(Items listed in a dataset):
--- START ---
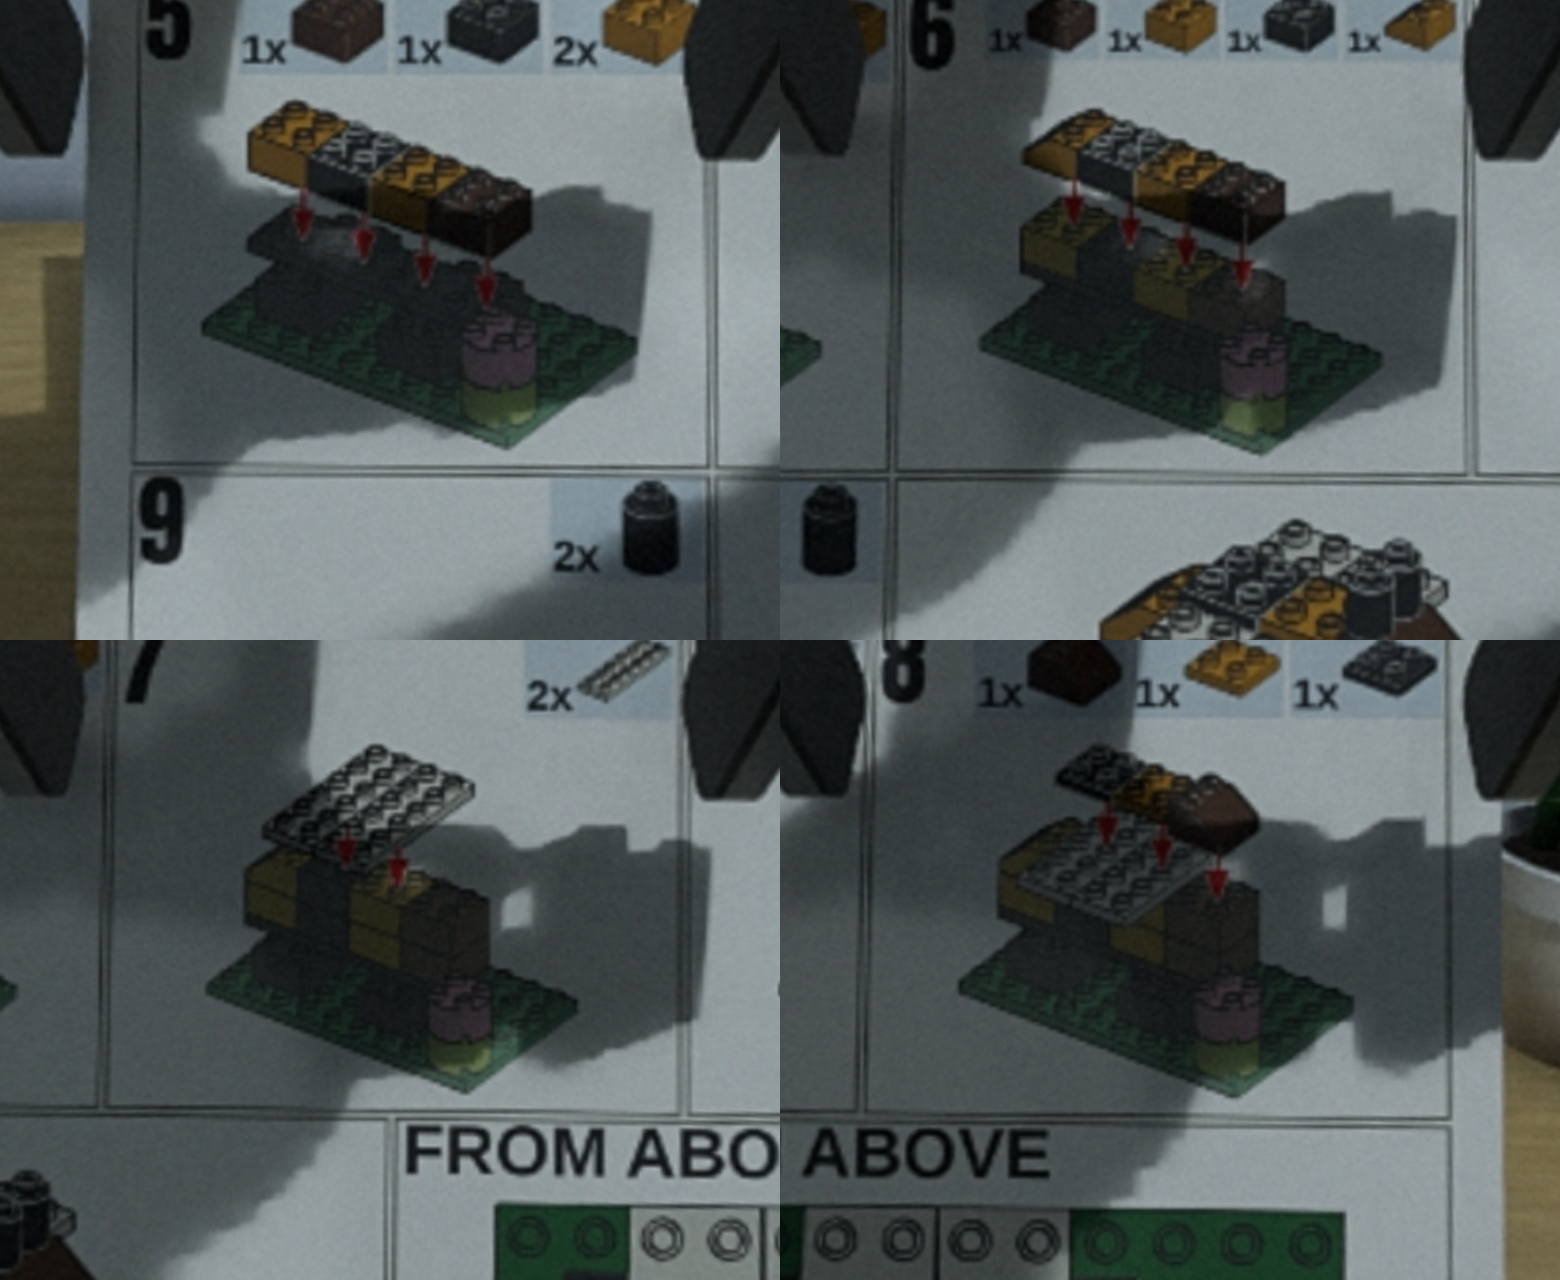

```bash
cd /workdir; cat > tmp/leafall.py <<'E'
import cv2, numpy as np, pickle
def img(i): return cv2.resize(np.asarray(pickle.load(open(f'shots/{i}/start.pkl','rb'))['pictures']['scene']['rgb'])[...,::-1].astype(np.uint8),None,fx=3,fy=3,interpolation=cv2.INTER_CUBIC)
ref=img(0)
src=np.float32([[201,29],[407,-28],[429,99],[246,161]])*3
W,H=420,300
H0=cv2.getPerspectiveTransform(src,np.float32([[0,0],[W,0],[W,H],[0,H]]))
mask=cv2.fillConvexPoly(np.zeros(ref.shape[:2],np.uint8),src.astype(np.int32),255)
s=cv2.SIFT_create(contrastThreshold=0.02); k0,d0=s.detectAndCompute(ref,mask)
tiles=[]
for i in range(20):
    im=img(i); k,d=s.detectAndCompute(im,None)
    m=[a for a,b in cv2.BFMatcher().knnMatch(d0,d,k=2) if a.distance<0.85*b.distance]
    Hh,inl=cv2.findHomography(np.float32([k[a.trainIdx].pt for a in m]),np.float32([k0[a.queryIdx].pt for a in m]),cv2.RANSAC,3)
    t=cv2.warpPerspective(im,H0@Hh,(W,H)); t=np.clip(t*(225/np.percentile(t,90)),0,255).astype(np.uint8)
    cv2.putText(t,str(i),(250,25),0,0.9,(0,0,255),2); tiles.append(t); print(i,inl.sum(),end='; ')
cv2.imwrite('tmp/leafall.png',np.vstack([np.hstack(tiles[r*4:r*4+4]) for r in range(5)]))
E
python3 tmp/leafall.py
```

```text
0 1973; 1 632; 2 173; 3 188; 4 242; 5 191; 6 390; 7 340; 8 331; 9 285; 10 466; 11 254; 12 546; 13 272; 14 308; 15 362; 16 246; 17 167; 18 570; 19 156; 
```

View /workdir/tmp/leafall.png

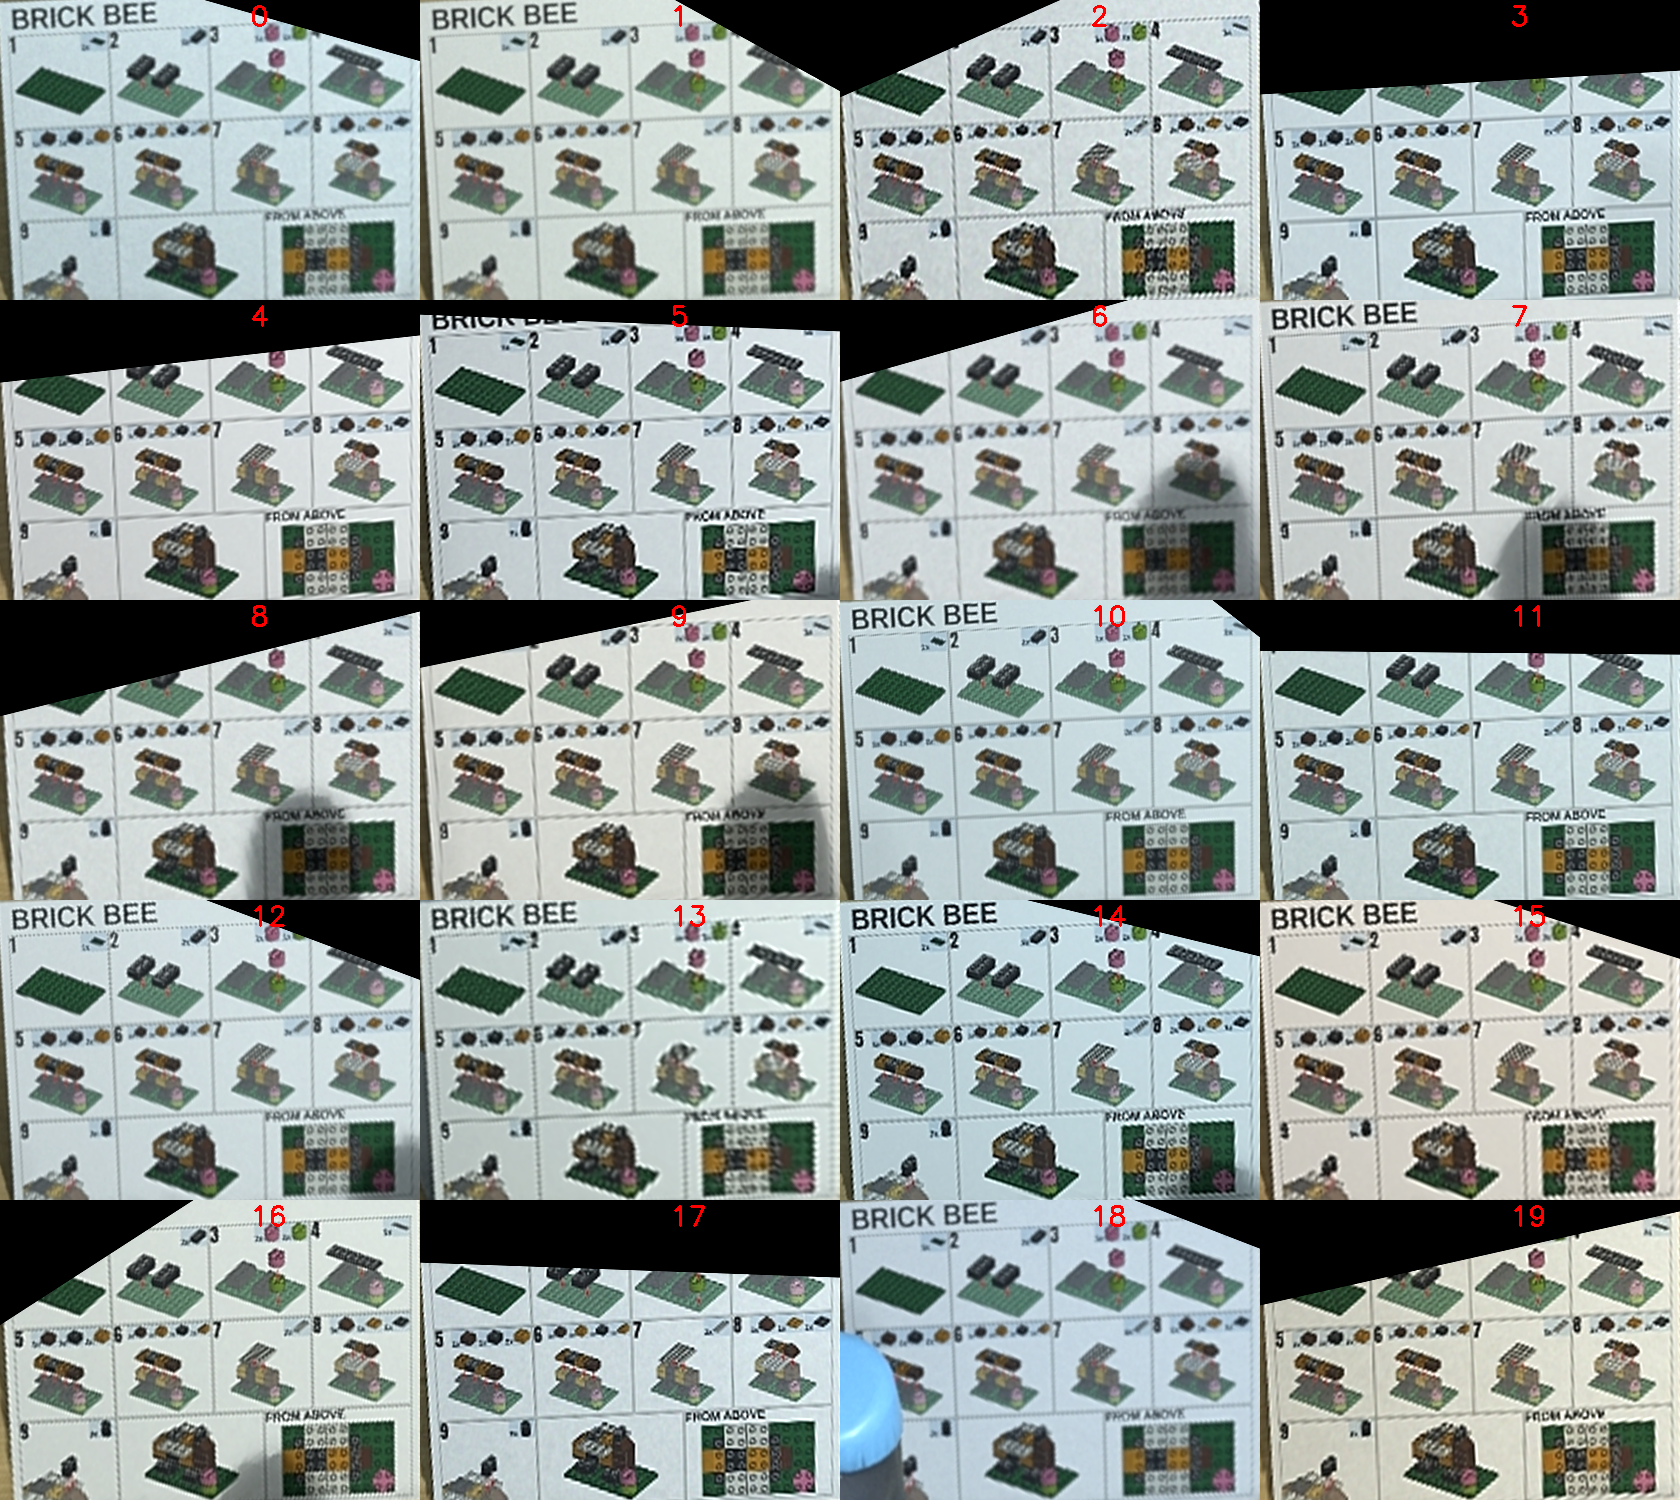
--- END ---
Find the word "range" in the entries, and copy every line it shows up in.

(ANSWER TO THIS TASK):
for i in range(20):
cv2.imwrite('tmp/leafall.png',np.vstack([np.hstack(tiles[r*4:r*4+4]) for r in range(5)]))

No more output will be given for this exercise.